Anak-anak dalam keluarga menengah ke bawah bisa jadi tidak dapat menikmatinya. Mereka justru sangat-sangat terbatas aktivitasnya. Melihat televisi yang merupakan hiburan di rumah saja mungkin tidak bisa. Mereka hanya bisa bercengkerama sesama anggota keluarga sebagai hiburan.
Ini bedanya
Namun, kalau dicermati secara jeli, begini cerita si sulung, kelompok anak-anak seangkatannya dengan kelompok anak-anak seusia adiknya, si bungsu, memiliki perbedaan yang sangat jelas.
Ia mengklaim bahwa anak-anak seangkatannya memiliki daya juang yang kuat. Tidak mudah putus asa. Berusaha mencari alternatif kalau menghadapi jalan buntu saat menyelesaikan masalah. Jadi, tidak berhenti. Tidak diam. Mereka aktif.

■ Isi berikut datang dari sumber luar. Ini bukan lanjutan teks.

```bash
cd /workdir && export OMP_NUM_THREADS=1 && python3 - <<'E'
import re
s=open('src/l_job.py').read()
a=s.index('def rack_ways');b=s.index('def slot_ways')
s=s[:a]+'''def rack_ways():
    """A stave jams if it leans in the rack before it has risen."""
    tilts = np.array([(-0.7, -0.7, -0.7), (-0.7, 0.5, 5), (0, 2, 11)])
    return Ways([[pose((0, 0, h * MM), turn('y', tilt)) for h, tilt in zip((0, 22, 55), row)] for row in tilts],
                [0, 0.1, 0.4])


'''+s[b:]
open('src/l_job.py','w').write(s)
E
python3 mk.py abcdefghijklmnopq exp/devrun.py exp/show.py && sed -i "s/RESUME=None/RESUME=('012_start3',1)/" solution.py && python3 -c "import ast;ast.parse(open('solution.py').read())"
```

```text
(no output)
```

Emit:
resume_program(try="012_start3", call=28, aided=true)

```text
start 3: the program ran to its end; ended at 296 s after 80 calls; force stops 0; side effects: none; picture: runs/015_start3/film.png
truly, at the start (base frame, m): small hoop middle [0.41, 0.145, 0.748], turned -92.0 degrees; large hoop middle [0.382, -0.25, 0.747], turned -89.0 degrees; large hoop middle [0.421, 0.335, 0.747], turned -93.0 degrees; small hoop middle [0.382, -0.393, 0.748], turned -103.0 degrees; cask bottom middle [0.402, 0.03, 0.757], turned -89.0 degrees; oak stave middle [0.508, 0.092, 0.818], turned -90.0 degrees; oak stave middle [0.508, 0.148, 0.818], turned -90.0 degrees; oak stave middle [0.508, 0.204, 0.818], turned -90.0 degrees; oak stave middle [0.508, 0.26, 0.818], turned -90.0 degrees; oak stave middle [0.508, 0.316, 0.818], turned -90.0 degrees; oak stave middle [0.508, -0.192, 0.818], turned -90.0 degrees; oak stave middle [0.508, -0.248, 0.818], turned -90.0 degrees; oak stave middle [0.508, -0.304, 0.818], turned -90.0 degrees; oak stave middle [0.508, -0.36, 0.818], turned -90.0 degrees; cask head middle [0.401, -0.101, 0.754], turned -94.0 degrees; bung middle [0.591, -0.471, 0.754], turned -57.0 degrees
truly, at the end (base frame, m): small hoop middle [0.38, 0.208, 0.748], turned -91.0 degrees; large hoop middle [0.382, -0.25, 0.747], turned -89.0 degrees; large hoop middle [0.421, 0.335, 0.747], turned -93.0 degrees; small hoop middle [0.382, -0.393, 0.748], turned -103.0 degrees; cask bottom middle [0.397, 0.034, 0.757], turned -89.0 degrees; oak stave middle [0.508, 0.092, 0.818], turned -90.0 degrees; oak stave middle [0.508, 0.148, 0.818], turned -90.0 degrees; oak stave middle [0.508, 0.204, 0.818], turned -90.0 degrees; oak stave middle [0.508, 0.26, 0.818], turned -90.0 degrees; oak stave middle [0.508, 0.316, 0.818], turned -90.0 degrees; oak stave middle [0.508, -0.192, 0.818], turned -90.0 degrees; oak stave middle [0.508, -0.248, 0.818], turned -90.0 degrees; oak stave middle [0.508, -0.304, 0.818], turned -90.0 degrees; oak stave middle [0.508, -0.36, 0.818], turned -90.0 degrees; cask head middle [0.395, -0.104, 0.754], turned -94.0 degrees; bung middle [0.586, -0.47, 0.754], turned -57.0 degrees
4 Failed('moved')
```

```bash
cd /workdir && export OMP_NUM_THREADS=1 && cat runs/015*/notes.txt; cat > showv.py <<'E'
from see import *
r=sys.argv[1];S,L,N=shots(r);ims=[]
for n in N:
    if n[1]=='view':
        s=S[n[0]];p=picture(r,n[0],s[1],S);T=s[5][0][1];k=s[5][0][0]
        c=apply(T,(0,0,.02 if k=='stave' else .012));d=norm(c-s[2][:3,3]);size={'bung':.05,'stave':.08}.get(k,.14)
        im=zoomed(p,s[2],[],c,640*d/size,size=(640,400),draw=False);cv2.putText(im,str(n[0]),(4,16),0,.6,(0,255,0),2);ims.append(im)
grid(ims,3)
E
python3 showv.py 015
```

Selain itu, anak-anak dalam kelompok angkatannya lebih mudah bersosialisasi. Mudah membangun komunikasi dengan orang lain. Memiliki kepercayaan diri. Terbuka dan berani berpendapat.
Sekalipun tidak semua anak seangkatannya begitu. Tetapi, sebagian besar, ya sebagian besar, memiliki ciri-ciri seperti itu. Mau berjuang, menciptakan kemungkinan, mudah bersosialisasi, dan percaya diri.
Sementara itu, anak-anak zaman sekarang, yang seusia adiknya, memiliki daya juang yang lemah. Mudah putus asa. Kurang berinisiatif kalau sedang menghadapi persoalan. Diam begitu saja. Pasrah. Dan, kurang percaya diri.
Terhadap analisis si sulung, saya tidak menolak. Karena, faktanya saya menjumpainya. Siswa di sekolah tempat saya mengajar yang seangkatan si bungsu, misalnya, memiliki ciri-ciri yang mendekati kelompok anak yang disebut terakhir.
Mereka kurang bergairah belajar, sulit bersosialisasi, bahkan banyak siswa putri yang hingga sekarang sekalipun di ruang terbuka tidak mau membuka masker. Diminta untuk membukanya barang sebentar saja berat melakukannya.